2)In a simple October's forecast, days are tagged as rainy or shiny. Probability of a shiny day followed a shiny day is 0.8 .Probability of a rainy day followed by shiny air is 0.4 .Probability of 1st October to be shiny is 0.75
a)Find probability of 2nd and 3rd October be shiny.
b) If 1st October is shiny, what's probability is 3rd October to be rainy?

3)Two heat tanks, with constant volume and heat capacity, are used to power up a heat machine.Their startup temperature is T$$_{a}$$ and T$$_{b}$$.Assume that this heat machine gives as most possible product.(Net entropy change is zero).What is highest work that can be obtained from this machine?

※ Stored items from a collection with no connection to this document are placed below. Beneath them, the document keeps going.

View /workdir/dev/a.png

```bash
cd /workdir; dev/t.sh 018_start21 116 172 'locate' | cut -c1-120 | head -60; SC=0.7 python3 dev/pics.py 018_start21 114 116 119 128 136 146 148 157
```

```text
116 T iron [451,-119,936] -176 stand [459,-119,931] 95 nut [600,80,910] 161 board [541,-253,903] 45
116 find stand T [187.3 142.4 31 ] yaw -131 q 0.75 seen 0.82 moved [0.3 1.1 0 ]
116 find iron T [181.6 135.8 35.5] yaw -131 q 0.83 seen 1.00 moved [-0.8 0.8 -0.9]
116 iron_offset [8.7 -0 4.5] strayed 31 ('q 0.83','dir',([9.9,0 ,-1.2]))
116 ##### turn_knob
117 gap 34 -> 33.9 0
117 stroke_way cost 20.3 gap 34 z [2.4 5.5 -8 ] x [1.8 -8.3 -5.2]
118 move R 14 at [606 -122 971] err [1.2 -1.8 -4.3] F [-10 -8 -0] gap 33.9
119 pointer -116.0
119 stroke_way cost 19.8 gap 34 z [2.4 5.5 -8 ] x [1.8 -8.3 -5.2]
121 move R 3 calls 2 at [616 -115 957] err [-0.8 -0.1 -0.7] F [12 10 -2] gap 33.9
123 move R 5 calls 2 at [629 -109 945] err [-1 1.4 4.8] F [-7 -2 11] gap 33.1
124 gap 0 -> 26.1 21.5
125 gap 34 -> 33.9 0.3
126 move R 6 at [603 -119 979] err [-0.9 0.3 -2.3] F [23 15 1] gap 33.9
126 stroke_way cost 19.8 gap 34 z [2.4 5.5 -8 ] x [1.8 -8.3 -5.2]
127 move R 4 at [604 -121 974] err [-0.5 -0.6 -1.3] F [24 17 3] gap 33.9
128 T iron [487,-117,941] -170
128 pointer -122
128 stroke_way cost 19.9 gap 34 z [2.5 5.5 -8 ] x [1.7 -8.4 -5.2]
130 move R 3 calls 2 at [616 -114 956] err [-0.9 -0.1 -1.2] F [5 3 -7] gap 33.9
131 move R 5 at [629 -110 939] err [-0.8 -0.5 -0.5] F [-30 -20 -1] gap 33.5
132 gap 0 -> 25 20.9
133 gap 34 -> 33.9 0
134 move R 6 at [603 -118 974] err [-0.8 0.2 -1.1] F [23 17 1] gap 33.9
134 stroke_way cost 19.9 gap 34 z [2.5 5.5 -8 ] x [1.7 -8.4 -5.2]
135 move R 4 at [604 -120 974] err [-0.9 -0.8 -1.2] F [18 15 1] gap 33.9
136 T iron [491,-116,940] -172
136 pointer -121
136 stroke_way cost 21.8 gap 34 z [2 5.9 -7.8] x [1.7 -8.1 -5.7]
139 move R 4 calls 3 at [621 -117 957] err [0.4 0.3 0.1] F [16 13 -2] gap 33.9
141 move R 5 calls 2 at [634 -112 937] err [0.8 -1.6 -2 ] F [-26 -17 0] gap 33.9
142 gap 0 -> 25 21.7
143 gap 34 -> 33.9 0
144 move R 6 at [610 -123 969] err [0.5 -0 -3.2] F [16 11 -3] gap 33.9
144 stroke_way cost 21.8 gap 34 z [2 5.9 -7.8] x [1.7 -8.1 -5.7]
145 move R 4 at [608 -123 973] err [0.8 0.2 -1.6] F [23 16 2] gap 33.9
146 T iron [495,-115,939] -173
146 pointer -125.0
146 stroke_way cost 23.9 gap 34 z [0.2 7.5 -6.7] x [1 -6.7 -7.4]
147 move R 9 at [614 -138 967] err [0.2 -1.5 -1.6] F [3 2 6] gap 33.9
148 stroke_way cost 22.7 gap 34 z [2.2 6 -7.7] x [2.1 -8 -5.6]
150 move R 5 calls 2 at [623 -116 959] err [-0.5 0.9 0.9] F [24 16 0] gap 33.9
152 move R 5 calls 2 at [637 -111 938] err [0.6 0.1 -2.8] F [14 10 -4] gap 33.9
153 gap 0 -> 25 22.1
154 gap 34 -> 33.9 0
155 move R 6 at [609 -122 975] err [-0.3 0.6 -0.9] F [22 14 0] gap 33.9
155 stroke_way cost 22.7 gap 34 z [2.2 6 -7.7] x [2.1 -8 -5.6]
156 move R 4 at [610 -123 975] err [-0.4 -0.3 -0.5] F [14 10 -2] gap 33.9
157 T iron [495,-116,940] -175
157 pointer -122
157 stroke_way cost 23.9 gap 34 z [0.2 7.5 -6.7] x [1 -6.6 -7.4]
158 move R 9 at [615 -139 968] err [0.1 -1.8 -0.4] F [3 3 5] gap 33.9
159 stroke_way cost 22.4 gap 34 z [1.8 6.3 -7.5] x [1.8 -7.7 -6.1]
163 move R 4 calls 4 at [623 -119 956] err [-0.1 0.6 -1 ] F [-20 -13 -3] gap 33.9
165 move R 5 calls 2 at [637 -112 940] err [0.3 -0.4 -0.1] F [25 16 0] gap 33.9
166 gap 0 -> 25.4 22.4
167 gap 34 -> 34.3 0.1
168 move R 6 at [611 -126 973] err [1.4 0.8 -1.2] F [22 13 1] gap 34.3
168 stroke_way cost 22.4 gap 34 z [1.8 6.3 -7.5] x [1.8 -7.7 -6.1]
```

4) A solid, has N count, 1/2 spinned atoms.In a enough temperature, these spins rotated randomly.But enough low temperatures, they are acted ferromagnetically.Due this reason, all spins are rotated same in T->0 K .In a rough given formula spin oriented addition to heat capacity is C(T)

C(T) = C$$_{1}$$ = ($$\frac{2T}{T_{1}}$$ - 1 ) if T$$_{1/2}$$ < T < T$$_{1}$$
( 1 and 1/2 are subscripts. Sown wrongly)
0 else

So take maximum probable of C$$_{1}$$ using entropy. (C subscript 1)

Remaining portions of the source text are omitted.